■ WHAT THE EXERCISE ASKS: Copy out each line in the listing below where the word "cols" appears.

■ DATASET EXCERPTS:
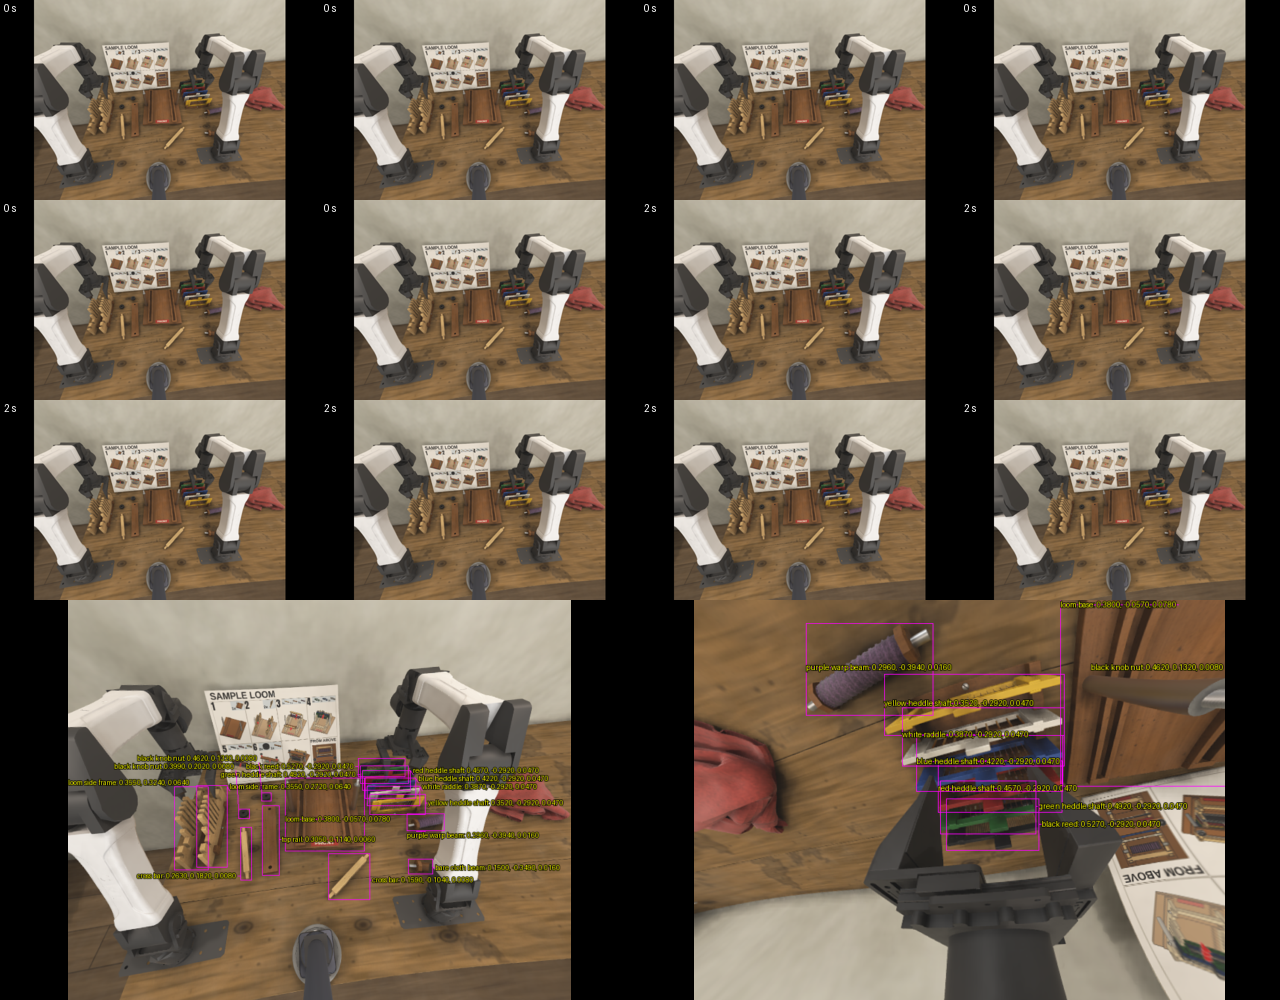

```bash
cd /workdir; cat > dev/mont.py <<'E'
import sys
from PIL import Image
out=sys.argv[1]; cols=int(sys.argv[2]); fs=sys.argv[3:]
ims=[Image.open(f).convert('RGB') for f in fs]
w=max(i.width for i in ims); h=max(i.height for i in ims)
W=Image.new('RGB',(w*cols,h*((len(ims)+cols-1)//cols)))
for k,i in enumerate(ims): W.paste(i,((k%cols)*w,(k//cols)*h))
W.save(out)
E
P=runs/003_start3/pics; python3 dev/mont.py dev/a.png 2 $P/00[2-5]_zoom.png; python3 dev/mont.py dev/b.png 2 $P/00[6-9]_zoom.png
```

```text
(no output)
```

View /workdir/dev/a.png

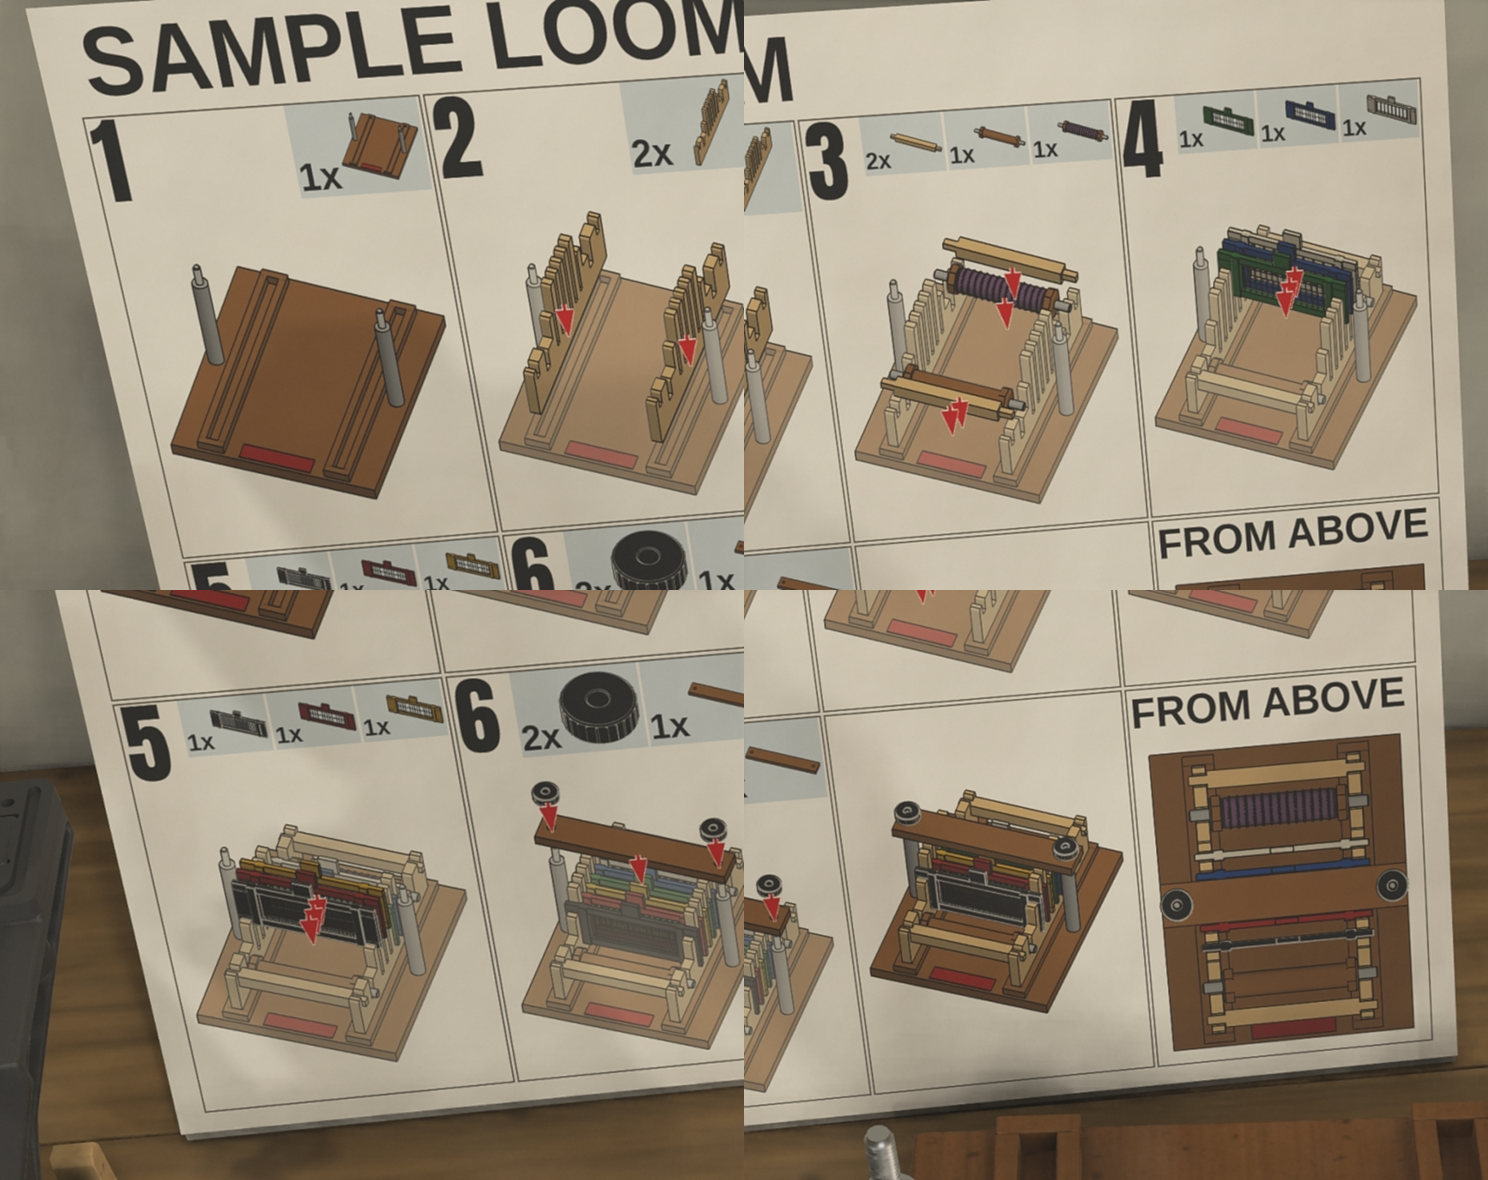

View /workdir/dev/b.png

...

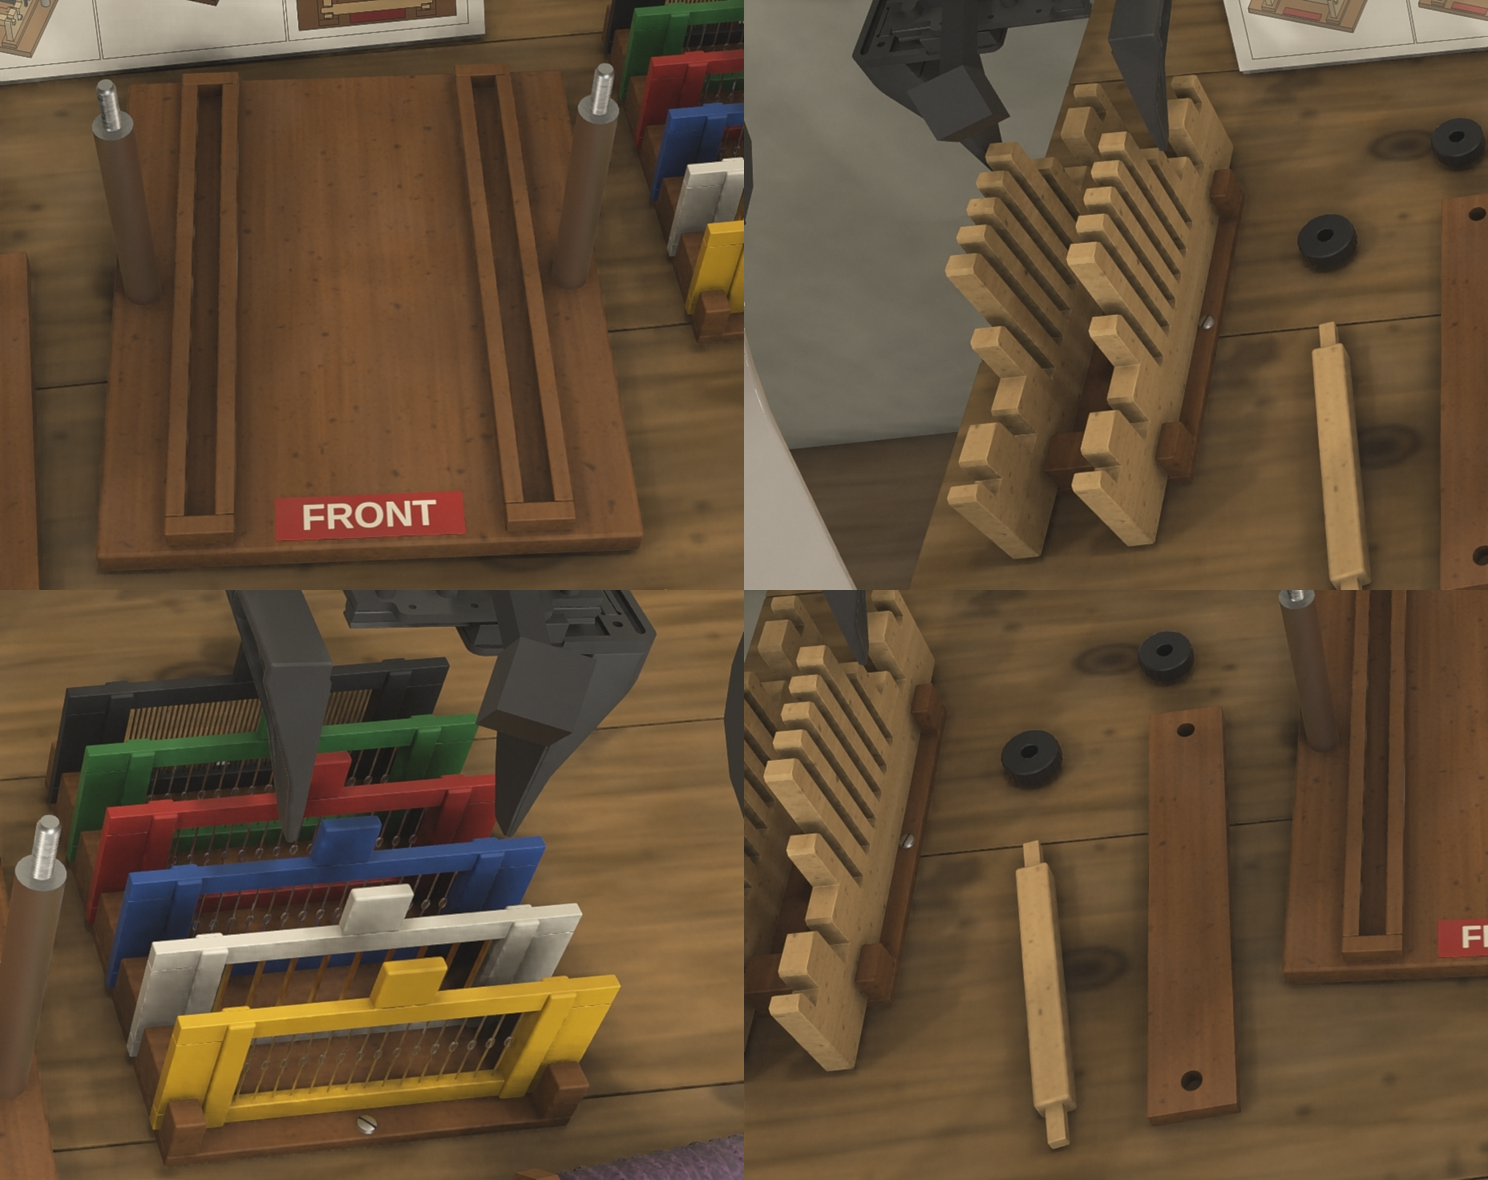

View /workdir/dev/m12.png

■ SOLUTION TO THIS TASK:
out=sys.argv[1]; cols=int(sys.argv[2]); fs=sys.argv[3:]
W=Image.new('RGB',(w*cols,h*((len(ims)+cols-1)//cols)))
for k,i in enumerate(ims): W.paste(i,((k%cols)*w,(k//cols)*h))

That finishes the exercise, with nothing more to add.